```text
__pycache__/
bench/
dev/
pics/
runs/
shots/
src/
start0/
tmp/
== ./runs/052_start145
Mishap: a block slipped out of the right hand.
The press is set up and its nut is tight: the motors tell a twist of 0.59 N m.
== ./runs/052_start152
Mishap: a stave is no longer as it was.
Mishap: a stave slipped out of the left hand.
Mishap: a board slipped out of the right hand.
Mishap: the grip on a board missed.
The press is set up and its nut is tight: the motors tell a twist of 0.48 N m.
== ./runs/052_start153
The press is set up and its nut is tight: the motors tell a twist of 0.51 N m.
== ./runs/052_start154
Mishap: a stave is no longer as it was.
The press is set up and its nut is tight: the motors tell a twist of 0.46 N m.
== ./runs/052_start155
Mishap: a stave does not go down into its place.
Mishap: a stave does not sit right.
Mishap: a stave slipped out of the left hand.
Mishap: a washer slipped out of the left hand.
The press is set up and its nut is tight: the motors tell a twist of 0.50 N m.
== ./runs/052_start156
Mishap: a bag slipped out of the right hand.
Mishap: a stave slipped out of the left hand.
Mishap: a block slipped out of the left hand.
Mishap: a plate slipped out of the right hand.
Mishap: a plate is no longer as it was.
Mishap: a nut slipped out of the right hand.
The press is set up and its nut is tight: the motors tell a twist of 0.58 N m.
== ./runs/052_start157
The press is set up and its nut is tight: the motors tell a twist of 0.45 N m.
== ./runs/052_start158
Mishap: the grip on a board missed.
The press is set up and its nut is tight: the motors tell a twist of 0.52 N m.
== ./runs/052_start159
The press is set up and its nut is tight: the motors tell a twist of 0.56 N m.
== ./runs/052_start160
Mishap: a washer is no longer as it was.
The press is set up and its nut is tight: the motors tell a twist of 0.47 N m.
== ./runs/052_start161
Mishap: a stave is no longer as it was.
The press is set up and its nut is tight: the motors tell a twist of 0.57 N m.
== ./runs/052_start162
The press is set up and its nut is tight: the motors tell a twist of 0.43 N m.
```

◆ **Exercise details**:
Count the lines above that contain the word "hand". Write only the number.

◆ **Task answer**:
10